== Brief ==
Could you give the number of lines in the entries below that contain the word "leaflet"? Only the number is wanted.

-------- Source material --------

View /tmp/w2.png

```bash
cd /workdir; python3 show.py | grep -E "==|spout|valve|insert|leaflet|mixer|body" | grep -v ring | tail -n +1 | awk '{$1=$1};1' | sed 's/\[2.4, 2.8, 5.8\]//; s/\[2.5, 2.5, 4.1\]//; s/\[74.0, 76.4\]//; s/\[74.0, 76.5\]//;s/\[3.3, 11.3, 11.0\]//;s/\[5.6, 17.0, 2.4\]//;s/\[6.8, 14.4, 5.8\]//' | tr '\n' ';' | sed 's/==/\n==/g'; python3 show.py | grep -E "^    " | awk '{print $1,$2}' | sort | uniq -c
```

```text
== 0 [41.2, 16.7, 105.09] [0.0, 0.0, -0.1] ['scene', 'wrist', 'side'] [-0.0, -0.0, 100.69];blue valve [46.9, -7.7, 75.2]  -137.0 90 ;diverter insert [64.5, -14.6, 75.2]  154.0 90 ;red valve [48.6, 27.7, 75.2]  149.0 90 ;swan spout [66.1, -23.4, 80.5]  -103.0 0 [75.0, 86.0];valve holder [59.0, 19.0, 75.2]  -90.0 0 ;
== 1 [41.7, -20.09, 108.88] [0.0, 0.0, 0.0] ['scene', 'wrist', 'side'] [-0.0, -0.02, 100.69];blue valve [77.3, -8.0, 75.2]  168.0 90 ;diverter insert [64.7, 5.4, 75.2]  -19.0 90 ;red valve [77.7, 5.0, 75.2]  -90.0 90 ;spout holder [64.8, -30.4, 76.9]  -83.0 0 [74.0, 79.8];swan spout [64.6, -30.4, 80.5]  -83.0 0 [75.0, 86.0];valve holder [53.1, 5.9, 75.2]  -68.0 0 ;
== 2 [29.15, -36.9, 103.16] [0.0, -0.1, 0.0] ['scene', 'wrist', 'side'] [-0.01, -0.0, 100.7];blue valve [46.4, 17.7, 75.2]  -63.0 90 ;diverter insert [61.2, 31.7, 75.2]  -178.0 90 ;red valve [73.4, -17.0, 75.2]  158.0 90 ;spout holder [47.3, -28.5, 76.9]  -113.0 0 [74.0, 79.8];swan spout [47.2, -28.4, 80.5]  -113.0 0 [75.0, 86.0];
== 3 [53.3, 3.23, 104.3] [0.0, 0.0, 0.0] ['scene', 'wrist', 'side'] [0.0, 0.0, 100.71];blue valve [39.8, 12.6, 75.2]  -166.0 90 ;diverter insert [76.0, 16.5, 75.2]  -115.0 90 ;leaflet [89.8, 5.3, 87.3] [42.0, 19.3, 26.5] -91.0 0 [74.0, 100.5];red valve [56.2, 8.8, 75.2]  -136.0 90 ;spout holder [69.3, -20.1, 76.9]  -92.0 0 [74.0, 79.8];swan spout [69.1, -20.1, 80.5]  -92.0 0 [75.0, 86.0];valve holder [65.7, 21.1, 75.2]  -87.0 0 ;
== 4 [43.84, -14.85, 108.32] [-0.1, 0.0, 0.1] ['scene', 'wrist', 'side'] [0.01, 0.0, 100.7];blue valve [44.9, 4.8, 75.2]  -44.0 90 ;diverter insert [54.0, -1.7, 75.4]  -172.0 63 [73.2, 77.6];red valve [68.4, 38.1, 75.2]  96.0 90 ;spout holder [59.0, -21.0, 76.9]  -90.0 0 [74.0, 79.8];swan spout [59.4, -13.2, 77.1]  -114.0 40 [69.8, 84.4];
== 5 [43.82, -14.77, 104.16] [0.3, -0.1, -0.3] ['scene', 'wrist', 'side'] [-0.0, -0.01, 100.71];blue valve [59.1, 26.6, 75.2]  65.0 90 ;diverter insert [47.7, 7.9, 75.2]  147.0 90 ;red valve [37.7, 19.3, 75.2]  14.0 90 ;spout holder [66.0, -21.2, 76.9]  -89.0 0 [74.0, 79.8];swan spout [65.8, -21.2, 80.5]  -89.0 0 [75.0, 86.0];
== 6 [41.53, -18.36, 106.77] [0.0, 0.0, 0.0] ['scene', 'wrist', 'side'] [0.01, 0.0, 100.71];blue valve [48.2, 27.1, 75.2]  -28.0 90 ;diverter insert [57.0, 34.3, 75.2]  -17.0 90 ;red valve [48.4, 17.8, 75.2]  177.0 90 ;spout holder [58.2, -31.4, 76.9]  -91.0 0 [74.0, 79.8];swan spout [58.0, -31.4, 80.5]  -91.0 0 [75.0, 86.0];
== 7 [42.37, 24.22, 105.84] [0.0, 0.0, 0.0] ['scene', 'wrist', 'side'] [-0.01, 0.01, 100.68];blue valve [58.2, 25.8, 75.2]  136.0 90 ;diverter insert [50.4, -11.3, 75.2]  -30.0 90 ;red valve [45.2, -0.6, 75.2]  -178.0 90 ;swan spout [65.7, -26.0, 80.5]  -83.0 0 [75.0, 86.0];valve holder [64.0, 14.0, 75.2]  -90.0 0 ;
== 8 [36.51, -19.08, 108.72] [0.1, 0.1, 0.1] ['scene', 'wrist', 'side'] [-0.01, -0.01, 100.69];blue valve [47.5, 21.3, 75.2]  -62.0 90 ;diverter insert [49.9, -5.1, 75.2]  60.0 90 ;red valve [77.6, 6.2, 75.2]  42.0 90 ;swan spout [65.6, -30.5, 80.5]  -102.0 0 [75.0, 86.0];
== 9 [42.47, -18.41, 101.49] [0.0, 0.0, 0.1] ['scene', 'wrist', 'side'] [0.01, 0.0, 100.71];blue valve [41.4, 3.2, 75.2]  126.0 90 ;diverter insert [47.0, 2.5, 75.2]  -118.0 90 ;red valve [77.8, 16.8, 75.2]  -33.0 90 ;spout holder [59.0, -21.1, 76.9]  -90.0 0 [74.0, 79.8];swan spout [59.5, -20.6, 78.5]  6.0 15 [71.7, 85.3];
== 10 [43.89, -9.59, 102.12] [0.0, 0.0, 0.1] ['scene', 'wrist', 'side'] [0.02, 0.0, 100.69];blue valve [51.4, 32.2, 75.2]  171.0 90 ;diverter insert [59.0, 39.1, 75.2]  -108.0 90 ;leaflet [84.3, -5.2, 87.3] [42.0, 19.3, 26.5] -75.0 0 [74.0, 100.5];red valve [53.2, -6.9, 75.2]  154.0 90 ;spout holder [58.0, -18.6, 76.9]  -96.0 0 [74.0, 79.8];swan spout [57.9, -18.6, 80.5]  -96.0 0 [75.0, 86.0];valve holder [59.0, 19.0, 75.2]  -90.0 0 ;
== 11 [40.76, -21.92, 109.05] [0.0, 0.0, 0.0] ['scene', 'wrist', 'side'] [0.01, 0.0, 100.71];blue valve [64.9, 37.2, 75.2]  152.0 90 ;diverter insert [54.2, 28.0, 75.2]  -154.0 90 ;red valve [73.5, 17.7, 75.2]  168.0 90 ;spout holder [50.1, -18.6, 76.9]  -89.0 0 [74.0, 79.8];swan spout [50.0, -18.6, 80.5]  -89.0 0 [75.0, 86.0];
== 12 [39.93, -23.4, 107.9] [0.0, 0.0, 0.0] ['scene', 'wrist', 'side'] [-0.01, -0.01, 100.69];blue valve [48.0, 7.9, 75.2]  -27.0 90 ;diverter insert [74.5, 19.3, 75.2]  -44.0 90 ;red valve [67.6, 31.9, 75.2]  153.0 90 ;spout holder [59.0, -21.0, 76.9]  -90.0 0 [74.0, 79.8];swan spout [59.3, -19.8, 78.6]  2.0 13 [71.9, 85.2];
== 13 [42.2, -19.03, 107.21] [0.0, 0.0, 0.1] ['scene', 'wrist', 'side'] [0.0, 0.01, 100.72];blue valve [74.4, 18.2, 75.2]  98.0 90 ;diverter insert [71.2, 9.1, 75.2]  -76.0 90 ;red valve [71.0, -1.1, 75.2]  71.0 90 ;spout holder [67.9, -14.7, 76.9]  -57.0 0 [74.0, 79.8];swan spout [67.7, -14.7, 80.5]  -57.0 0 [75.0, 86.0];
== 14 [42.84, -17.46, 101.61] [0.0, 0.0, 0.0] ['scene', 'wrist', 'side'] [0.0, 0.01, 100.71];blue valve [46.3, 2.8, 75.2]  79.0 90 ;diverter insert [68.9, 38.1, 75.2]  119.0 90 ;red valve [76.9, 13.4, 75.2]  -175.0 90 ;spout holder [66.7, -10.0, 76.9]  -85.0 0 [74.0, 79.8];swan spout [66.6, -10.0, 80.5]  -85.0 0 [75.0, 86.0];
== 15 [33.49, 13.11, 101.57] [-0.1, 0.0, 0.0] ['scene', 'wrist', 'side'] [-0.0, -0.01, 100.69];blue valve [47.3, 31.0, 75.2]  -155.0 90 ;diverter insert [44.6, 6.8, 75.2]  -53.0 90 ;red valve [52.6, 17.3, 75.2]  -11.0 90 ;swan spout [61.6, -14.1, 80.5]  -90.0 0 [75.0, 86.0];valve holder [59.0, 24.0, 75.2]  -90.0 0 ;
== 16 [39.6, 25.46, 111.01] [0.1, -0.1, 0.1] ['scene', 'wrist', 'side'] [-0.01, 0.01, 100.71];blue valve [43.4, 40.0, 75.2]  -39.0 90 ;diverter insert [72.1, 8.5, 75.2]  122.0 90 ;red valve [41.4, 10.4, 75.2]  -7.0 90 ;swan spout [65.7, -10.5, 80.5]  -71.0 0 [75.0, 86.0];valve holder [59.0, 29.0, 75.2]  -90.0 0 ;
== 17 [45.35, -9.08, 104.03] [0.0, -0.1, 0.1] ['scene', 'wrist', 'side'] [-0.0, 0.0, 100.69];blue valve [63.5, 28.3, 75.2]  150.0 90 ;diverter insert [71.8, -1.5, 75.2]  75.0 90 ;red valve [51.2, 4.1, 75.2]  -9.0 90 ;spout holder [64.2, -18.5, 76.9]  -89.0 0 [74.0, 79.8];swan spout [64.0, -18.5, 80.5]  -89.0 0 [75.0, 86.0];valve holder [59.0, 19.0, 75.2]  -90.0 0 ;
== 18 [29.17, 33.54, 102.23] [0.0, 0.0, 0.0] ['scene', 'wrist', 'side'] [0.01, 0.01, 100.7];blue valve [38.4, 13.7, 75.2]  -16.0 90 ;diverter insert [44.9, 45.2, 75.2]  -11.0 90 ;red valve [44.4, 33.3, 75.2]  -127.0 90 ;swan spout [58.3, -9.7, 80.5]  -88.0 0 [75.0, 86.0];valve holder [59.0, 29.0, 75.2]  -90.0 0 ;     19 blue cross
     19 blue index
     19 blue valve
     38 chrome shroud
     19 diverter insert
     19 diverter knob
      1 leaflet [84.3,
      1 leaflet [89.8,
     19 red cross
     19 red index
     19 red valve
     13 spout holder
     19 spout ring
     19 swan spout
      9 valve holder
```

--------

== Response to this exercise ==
5